Unquestionably, collapse entails suffering, and there are no guarantees that any of us will survive. Many innocent members of the human and other species will perish. Wise people from the great traditions tell us that the transition cannot be made painlessly. What is also true is that it offers something extraordinary-something like what I see in small communities where people are already creating local currencies, becoming first responders for crisis situations, organizing neighborhood watches to provide food and heat for the vulnerable, maintaining winter farmers markets, celebrating the holidays in unique ways that do not focus on consumption but rather, on cooperation. At the same time that I feel pervasive despair nationally, I see unexpected people in unexpected places seizing unexpected opportunities. Who knows if they will survive? Who knows if anyone reading this article will survive? Who knows if I will survive?
But if mere physical survival is all it's about, then we are left with nothing but doom and gloom. If, however, things like cooperation, compassion, building authentic community, and living from a new paradigm, even if only for a brief period of time, occur, then civilization will have been transcended and dealt a significant death blow. Humans who participate in those ventures will have tasted something far more momentous than mere physical survival-something civilization can only obliterate, not sustain: the opportunity to savor one's inextricable connection with all aspects of the earth community. Or as Richard Heinberg reminds us, "Growth is dead. Let's make the most of it. A crisis is a terrible thing to waste."
Juan Santos, whose articles are frequently featured on the Truth to Power website says it eloquently and succinctly:
...the key tasks before us lie not in saving the global economy, not in creating a "green" economy, not in inventing new ways to exploit new energies in order to continue to mine the life of the Earth, nor in any other activity that would seek to preserve this system in any form whatsoever.
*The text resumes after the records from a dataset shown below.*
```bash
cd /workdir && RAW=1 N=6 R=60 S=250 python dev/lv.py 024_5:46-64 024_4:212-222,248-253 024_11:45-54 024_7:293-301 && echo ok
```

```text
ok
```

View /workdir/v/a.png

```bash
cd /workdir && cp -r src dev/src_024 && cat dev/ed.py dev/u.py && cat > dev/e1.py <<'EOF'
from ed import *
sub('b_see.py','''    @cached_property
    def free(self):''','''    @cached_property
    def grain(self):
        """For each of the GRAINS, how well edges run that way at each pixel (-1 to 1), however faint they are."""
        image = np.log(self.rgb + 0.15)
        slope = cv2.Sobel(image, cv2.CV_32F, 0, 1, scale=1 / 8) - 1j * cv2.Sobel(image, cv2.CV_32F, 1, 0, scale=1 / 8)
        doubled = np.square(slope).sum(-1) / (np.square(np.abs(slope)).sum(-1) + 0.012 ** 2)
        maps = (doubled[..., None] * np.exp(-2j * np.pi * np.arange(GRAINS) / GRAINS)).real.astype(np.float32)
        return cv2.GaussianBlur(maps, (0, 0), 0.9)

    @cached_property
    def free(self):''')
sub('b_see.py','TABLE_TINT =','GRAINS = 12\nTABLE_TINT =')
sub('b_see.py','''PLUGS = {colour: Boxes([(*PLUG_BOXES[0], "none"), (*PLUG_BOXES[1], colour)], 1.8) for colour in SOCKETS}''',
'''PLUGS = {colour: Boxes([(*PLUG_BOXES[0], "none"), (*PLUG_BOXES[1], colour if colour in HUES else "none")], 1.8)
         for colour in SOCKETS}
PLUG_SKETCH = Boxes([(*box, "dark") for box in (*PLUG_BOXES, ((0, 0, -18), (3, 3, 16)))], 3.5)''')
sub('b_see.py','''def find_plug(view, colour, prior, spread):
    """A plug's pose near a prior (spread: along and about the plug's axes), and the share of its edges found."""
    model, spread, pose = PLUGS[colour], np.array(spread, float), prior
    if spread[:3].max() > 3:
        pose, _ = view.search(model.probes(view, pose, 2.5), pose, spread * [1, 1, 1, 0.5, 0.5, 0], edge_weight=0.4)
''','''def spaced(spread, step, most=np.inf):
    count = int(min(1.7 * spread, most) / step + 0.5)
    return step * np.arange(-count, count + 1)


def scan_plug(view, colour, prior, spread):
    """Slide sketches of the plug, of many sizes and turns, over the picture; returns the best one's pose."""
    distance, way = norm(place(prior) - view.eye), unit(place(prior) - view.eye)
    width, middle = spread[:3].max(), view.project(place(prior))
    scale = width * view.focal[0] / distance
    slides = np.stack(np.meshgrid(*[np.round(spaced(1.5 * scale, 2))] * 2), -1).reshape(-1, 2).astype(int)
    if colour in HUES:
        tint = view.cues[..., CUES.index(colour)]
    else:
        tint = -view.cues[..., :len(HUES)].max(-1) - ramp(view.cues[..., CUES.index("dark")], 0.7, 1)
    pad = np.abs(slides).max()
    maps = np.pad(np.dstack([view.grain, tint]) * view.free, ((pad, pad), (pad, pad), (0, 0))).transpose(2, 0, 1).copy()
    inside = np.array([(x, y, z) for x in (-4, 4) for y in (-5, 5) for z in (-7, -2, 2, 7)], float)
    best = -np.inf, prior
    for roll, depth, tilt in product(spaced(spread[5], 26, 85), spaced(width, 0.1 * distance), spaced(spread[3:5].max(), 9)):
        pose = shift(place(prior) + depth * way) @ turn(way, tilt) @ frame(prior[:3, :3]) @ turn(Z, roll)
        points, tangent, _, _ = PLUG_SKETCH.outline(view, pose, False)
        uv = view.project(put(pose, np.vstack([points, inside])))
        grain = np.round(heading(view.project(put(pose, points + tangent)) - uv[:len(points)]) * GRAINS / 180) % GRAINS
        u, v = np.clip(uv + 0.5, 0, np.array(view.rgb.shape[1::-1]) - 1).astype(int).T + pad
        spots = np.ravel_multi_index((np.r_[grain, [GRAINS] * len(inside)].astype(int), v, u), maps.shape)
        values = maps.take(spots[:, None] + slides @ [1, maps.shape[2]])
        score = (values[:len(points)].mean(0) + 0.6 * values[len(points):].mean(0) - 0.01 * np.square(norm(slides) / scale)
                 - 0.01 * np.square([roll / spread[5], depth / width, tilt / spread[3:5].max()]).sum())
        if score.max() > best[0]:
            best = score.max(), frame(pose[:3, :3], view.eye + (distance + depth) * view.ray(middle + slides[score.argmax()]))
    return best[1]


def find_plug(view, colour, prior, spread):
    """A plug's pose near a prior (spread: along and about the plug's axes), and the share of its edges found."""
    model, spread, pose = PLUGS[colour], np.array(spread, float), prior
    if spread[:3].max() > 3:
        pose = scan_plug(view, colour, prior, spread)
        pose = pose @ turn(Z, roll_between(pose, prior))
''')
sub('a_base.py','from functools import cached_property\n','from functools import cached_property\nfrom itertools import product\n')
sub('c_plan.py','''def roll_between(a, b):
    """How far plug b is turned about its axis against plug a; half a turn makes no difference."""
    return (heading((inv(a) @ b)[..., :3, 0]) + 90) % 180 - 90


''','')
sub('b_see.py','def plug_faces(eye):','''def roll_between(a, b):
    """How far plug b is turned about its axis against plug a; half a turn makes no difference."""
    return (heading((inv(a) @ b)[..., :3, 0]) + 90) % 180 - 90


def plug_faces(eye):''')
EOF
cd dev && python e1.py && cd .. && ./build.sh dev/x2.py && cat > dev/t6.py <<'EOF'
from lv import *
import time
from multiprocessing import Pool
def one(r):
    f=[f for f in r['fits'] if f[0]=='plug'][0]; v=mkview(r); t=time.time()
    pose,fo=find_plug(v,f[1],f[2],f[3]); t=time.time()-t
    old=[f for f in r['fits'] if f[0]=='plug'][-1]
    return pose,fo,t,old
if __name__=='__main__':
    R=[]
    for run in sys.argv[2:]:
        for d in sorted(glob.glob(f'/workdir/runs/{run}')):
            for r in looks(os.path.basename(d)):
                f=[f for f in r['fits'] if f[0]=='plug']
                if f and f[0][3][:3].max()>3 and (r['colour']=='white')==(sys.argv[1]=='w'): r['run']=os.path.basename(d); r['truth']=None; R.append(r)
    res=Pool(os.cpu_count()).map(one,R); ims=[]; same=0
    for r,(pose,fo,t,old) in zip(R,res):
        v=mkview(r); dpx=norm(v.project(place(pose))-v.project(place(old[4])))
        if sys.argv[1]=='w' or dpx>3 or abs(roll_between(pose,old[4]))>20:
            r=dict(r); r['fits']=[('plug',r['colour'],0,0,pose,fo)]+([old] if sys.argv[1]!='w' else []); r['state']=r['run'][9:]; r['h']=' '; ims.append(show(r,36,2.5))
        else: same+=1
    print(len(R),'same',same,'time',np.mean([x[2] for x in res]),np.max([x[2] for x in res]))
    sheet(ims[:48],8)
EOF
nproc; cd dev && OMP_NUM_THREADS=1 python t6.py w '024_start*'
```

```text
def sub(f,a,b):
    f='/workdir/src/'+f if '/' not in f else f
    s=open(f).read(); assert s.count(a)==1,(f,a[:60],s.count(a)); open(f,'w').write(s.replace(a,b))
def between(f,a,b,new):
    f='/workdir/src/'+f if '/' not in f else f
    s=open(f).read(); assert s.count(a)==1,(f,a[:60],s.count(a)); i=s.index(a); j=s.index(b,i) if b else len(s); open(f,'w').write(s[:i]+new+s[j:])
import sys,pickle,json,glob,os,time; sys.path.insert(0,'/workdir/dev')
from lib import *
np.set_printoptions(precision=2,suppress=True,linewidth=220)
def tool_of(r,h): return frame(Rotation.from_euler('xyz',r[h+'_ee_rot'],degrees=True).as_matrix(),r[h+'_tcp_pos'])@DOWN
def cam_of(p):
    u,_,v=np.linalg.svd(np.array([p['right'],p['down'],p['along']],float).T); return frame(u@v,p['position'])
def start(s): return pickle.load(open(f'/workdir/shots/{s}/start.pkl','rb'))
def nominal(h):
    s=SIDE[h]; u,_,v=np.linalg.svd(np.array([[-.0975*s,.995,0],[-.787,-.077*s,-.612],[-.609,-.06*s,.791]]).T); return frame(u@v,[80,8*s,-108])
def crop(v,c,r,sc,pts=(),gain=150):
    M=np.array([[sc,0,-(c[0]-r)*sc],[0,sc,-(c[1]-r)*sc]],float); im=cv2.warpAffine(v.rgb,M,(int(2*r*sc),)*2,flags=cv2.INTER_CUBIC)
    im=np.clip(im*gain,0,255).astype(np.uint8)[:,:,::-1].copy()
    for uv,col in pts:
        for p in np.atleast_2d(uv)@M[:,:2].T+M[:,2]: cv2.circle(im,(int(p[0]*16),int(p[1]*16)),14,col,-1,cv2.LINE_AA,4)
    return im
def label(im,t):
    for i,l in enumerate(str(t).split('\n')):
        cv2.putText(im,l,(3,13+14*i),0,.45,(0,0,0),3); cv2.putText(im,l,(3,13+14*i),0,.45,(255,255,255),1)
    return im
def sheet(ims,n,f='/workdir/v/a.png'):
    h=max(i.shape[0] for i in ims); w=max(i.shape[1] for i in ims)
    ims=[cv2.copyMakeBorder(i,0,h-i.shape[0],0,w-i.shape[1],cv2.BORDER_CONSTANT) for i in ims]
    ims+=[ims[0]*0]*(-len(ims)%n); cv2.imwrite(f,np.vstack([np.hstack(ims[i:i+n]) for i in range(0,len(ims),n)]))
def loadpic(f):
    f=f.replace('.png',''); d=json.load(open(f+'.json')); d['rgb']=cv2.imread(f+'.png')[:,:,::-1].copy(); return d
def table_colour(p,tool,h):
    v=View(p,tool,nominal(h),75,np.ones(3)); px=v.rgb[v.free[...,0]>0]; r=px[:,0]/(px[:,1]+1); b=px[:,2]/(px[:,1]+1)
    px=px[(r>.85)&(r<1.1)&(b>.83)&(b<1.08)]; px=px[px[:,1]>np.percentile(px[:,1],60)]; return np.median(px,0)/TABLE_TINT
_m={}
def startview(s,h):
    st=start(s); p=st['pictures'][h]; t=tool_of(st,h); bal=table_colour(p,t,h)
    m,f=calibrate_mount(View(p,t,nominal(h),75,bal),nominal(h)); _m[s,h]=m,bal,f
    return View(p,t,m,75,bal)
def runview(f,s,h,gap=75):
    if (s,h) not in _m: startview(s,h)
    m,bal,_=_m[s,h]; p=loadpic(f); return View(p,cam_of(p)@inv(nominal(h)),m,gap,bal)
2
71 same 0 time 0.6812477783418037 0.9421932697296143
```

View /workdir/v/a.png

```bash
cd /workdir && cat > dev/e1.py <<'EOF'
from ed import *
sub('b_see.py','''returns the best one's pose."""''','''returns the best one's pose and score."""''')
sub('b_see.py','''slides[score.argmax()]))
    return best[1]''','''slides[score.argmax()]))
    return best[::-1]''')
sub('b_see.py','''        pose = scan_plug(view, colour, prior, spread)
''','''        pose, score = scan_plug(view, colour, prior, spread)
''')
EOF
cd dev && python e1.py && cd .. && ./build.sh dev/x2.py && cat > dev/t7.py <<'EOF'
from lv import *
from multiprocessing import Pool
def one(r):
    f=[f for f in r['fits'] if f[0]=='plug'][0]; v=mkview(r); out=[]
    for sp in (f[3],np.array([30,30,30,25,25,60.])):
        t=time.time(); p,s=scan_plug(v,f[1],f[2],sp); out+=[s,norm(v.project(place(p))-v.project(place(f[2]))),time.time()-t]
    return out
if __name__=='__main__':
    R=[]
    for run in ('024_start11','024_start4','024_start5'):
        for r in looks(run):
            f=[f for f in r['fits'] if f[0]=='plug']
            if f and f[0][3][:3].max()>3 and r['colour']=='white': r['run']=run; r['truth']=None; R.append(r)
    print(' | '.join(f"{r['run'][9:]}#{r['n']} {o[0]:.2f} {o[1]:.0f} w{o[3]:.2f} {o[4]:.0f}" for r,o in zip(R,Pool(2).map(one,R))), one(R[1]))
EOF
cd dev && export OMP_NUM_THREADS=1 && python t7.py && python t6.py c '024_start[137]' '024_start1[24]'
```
The key tasks before conscious people today are the forging of a profound understanding of what has gone wrong - a sweeping and utter re-evaluation of all values that will be tantamount to a new renaissance, a conscious re-creation and co-creation of culture. Much of that work began to be undertaken in the 1960s, and has borne important fruit, like William Kotke's work, The Final Empire. It is ours to forge an authentically sustainable culture, even in the midst of this civilization's fast approaching end - by relying on and integrating the deepest, clearest and most coherent teachings of traditional indigenous cultures, of students of the ecology, and of the multivalent healing practices of both indigenous cultures and of the new therapies that have arisen in the last 50 years. Such a movement - one that is intent on restoring the Earth and fostering social justice and renewing our cultures by incorporating the values and vision of indigenous peoples - is already underway on a global scale. Paul Hawkens, in his important book Blessed Unrest, calls it an "unstoppable movement to re-imagine our relationship to the environment and one another." His research shows that it is the largest movement in human history, involving some 2-3 million organizations worldwide and some 200 - 300 million people whose cultural, ethical, political and ecological creativity are already impacting billions. That the processes of renewal - of healing, rectifying and relearning - will best be fostered among those in living in direct contact with, and in a caretaking relationship with the Earth and other, non- human living beings should, I hope, be self evident.
As I ponder the quote by Derrick Jensen at the beginning of this article, I notice an extraordinary paradox: If I reject collapse, I reject life, not death. Civilization kills all that it touches. Could it be that the more I facilitate its demise, the more alive I become?